Could she have had it taken out when she was younger?
Not really.
World War 2. The Dutch Resistance.
And the terrible famines.
Hollywood stars get vanity facelifts and tummy tucks, and breast implants, not appendectomies.

Aisle for all seasons

There’s an aisle at the grocery store that changes with the seasons.
In the months before Halloween, it’s stocked from top to bottom with candy and decorations.
Then, a few days before Halloween, the last dregs of candy and the ugliest decorations nobody wants are put on clearance on one shelf, and the Christmas stuff is stocked.
A few days before Christmas, it’s down to the dregs of decorations, and the Valentines candy and stuffed bears are stocked.
Then it’s St.
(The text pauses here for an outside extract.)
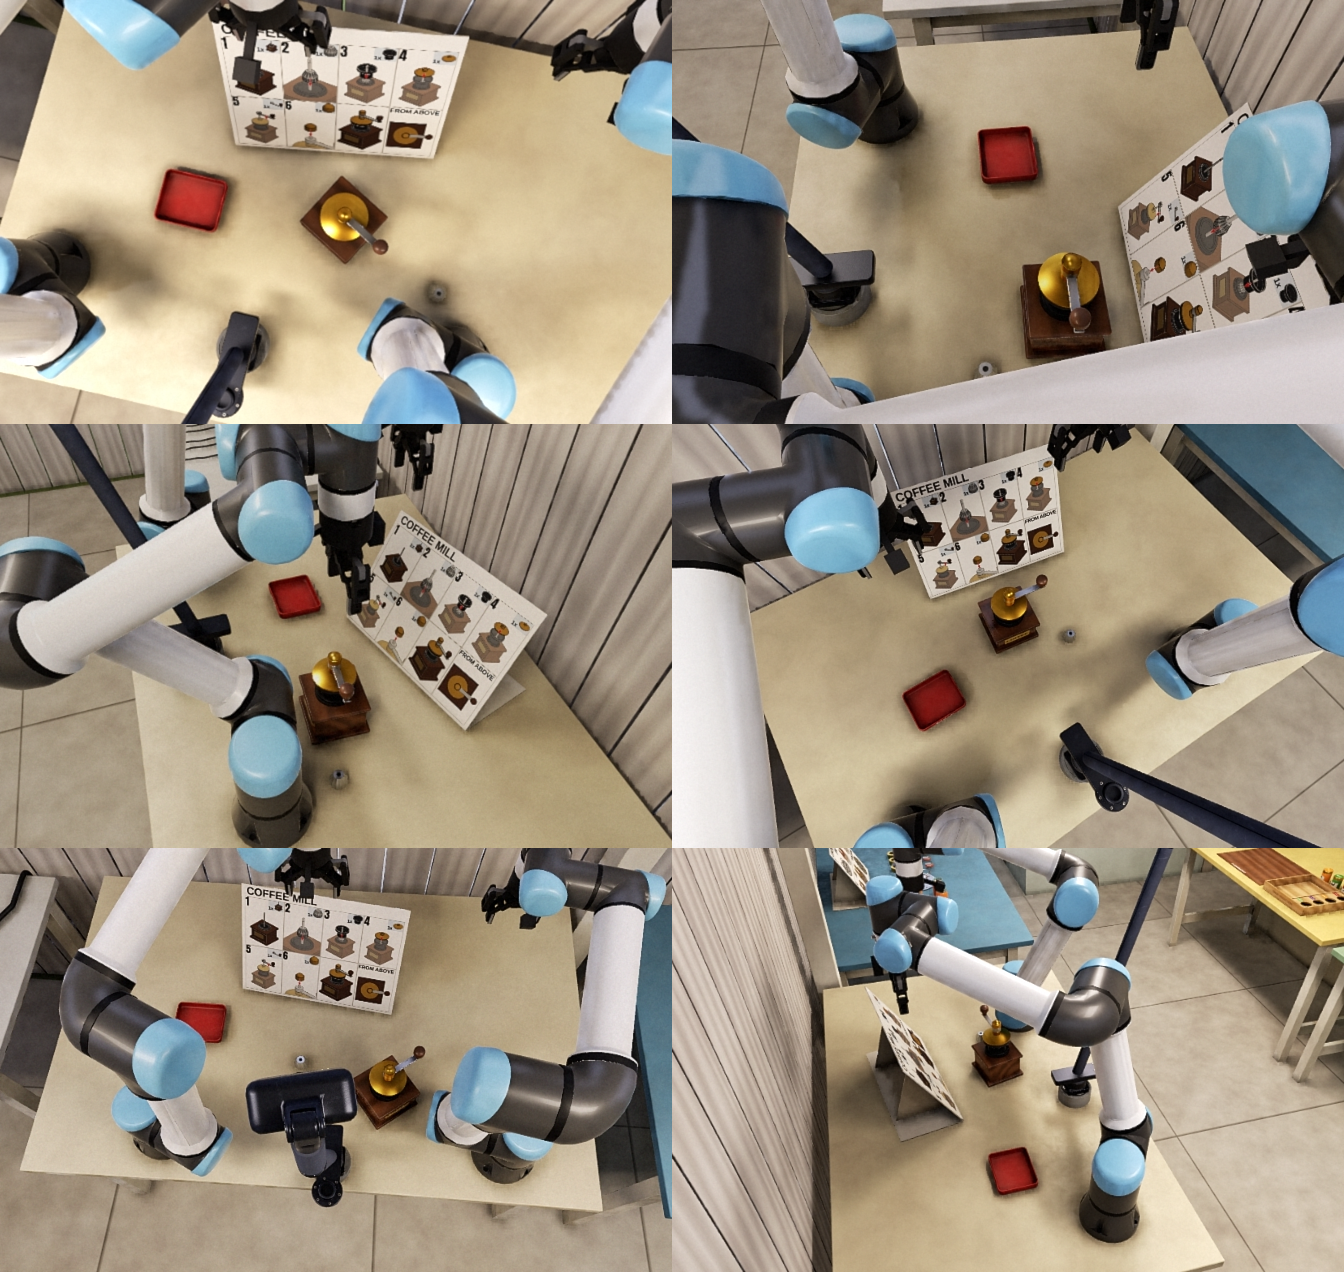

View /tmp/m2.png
Patrick’s Day, Mother’s Day, Father’s Day, Fourth of July, and back to school supplies.
Until it’s time for Halloween.

Go to the store

When I order something from Amazon, I pray that they deliver it themselves.
My instructions for Amazon’s deliveries tell them to leave the packages inside the back gate.
Things don’t get stolen from there.
If they leave it at the front door, people might steal it.
UPS and Fedex always leave things at the front door. And don’t always ring the doorbell.
And when it’s handed to the Post Office for the last mile, well, they steal it themselves.
Especially when the delivery is over a holiday weekend.
In the end, it’s just easier to go to a goddamned store.

The worst gift

There’s no worse gift than socks.
They’re worse than sweaters and underwear.
When I got socks as a gift, I made sock puppets.
And I would put on plays where the puppets lamented about how crappy they were as gifts.
With practice, I got really good at sock puppetry.
Even if it was all on the street corner.
Still, I earned quite a bit of money from these puppet plays.
I saved up my coins and put them in the socks to use as a sap on the asshole aunts and grandparents who gave me these socks as a gift.

Scan copy upload

The job is simple.
Scan the brain, copy the brain, and upload it in the database.
Then we dump the body down the chute.
That’s all we do. Nothing else.
It doesn’t matter who it is.
No selfies, no writing things on the body.
Nothing funny.
Scan, copy, upload, and dump.
Under no circumstances are you to lay on the table and scan yourself.
No copies, no uploads.
And, for God’s sake, don’t go down the chute.
Last year, after the Christmas Party, a guy did that.
Instead of downloading him, the company just deleted his file from the database.